Jul 17, 2006

July 17th: World Day For International Justice


Governments, civil society organizations, legal associations, students and activists around the globe will celebrate World Day for International Justice on July 17th
Who:
Governments, civil society organizations, legal associations, students and activists around the globe will celebrate World Day for International Justice on July 17th.

What:
World Day for International Justice recognizes the nascent and strengthening system of international justice that has emerged since the Nuremburg and Tokyo Trials after World War II. Numerous efforts to provide justice and redress for the most unspeakable acts of inhumanity have brought forth increasingly powerful international justice mechanisms from the International Court of Justice, to the ad hoc tribunals of Rwanda and the former Yugoslavia and, as of July 1st of this year, the historic International Criminal Court (ICC).

Why:
The last century has been the bloodiest in human history with hundreds of millions of casualties of mass rape, forced expulsion, disappearances, torture, slavery and other assaults on human dignity.

A permanent deterrent to the architects of such horrific crimes was created on July 1st, 2002, when the jurisdiction of the ICC began.

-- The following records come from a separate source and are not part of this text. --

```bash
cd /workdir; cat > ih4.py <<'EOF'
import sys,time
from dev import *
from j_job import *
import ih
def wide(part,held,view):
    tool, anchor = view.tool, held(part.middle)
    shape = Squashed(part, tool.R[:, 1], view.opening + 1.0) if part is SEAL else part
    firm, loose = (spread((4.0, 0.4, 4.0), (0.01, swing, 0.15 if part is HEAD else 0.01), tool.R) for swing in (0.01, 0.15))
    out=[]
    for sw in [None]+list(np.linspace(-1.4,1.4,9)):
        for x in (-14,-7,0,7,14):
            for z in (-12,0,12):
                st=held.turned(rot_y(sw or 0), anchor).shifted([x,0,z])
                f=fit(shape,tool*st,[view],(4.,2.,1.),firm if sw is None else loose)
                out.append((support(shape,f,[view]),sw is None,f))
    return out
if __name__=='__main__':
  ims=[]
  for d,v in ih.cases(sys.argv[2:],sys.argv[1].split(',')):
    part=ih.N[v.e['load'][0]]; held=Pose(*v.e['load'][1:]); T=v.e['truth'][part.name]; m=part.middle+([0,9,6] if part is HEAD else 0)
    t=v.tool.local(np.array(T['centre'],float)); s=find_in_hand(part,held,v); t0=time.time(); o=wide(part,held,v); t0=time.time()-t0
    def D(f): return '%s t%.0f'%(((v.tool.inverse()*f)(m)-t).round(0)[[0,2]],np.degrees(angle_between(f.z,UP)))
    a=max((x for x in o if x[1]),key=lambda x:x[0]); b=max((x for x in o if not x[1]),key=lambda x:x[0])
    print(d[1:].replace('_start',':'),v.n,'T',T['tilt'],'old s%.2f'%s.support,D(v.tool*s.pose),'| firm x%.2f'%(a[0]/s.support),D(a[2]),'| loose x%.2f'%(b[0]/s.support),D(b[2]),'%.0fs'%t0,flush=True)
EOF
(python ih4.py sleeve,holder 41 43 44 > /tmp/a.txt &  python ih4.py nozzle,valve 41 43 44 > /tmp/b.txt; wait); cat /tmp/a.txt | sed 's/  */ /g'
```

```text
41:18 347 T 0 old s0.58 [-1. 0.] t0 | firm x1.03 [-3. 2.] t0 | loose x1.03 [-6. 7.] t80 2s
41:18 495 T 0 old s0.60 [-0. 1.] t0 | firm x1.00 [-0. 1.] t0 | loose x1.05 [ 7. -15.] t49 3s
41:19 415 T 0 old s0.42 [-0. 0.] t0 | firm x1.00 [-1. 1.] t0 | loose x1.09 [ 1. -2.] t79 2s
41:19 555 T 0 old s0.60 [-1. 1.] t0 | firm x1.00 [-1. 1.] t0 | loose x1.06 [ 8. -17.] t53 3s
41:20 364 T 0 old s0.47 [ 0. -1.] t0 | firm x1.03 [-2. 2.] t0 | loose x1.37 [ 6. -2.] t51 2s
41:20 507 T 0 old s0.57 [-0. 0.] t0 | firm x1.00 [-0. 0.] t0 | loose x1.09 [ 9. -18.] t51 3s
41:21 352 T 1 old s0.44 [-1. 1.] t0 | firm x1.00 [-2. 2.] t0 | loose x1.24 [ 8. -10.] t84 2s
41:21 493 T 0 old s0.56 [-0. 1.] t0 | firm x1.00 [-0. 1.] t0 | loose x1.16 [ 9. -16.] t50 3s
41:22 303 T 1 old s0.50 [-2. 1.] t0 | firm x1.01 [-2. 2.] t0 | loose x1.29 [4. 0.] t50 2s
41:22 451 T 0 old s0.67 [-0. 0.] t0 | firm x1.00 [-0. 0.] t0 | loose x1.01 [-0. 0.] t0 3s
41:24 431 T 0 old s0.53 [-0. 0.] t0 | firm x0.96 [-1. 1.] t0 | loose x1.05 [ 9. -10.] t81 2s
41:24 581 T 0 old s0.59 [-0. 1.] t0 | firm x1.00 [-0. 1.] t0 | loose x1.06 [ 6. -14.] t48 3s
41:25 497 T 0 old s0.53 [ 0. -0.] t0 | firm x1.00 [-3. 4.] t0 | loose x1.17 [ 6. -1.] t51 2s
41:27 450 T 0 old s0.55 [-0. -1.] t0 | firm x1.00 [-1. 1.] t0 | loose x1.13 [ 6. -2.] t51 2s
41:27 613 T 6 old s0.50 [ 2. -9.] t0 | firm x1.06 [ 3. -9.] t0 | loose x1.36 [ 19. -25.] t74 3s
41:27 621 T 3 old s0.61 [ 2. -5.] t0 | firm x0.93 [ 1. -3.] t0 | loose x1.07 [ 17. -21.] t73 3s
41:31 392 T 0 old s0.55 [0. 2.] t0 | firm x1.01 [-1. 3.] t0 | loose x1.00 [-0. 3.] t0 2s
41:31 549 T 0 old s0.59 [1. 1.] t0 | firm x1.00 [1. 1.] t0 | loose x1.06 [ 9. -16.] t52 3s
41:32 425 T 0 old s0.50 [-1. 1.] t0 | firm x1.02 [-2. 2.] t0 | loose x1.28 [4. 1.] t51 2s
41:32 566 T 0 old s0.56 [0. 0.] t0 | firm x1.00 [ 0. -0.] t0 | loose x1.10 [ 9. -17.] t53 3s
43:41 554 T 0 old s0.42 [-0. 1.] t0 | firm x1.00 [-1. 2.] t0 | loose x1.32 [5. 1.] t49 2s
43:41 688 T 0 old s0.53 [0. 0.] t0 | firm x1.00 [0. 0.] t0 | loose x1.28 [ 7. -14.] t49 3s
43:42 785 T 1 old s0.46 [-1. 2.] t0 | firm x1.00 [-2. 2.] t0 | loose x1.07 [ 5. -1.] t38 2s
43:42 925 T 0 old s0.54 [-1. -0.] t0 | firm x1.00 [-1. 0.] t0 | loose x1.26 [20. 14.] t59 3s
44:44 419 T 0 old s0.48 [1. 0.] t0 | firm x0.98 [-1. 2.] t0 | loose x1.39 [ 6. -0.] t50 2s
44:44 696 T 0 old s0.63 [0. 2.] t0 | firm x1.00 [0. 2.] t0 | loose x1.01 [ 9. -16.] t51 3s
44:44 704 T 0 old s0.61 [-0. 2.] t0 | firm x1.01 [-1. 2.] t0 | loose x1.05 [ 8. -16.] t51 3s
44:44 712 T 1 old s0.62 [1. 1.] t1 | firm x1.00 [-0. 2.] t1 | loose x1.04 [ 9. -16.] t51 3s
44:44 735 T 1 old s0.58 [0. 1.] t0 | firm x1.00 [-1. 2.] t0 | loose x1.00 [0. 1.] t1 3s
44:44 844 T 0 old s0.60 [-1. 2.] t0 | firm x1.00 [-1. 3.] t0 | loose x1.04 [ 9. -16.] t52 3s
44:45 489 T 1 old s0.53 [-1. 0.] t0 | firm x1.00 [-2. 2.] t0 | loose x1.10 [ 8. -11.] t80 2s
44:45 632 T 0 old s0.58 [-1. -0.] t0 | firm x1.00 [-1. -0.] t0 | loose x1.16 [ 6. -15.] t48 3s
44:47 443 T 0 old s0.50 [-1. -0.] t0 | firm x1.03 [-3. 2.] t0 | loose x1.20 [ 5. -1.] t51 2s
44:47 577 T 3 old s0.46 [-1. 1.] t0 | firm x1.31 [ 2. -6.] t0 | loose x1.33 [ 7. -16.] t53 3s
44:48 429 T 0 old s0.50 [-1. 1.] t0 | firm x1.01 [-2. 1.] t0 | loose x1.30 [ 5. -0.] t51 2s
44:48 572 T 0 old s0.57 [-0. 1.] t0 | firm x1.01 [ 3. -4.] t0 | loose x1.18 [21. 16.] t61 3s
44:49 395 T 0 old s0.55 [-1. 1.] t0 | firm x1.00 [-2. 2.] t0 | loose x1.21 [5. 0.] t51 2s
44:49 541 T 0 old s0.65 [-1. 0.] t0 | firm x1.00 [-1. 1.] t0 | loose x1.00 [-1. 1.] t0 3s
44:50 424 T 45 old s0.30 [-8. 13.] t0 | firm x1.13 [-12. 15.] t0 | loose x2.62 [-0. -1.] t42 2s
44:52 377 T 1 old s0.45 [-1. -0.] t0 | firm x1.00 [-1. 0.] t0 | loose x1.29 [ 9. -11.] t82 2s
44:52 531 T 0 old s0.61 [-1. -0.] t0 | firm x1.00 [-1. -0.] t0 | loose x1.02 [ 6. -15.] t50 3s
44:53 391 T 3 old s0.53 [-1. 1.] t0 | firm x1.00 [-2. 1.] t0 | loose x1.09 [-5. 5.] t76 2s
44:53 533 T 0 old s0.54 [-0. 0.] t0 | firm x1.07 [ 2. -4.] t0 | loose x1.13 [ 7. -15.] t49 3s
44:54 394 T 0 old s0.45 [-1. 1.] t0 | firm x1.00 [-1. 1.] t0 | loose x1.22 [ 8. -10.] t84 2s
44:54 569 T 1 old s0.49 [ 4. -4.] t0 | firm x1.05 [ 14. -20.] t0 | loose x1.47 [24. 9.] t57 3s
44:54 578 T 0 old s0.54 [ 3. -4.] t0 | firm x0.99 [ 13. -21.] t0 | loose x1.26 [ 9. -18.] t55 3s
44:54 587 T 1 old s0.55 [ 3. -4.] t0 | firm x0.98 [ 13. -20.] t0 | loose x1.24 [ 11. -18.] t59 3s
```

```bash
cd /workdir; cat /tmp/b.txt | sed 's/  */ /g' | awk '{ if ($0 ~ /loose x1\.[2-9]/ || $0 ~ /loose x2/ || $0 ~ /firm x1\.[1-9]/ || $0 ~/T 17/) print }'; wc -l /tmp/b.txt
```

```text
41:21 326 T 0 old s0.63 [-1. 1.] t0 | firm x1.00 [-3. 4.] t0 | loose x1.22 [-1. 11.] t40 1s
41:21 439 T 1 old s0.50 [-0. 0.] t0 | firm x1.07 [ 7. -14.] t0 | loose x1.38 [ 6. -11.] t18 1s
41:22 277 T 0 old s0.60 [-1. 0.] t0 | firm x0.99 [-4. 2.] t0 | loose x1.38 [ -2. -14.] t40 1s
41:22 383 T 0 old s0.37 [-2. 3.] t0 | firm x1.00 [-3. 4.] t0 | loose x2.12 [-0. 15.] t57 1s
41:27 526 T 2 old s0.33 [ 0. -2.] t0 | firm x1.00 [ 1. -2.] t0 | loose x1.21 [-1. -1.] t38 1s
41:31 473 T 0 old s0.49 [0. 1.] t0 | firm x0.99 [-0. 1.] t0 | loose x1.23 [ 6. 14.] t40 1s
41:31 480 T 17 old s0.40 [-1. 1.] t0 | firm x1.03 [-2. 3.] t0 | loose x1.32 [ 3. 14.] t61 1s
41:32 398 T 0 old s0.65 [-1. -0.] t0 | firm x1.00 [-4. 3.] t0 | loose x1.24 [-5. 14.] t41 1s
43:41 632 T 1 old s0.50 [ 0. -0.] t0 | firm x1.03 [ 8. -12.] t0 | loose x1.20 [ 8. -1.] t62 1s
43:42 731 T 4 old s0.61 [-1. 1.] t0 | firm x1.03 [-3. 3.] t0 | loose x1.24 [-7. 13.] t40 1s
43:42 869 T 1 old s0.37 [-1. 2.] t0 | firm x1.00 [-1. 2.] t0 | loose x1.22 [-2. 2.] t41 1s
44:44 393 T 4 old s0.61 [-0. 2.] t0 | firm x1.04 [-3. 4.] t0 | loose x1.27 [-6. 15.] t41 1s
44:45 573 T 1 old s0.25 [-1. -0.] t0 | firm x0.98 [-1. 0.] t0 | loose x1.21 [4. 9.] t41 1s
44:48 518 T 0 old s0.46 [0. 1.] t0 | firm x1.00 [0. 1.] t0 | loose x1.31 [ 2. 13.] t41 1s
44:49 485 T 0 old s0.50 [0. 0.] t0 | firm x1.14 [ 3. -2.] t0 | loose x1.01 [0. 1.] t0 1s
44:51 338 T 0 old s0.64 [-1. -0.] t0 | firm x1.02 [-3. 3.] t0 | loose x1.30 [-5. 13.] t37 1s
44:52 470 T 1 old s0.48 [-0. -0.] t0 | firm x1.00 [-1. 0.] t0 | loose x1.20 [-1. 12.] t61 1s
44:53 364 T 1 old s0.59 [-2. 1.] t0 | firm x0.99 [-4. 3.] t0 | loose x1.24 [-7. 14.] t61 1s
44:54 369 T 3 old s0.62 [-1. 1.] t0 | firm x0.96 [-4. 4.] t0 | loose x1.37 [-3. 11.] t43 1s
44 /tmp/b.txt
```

July 17th was chosen as the day to mark this occasion because it is the anniversary of the adoption of the Rome Statute, the treaty that created the ICC. Since that day in 1998, one hundred thirty-nine countries have signed the Courts treaty and nearly eighty States, representative of every region of the world, have ratified it.

The ICC is the first permanent and independent international judicial institution capable of trying individuals accused of the most serious violations of international humanitarian and human rights law, including the crimes of genocide, war crimes and crimes against humanity.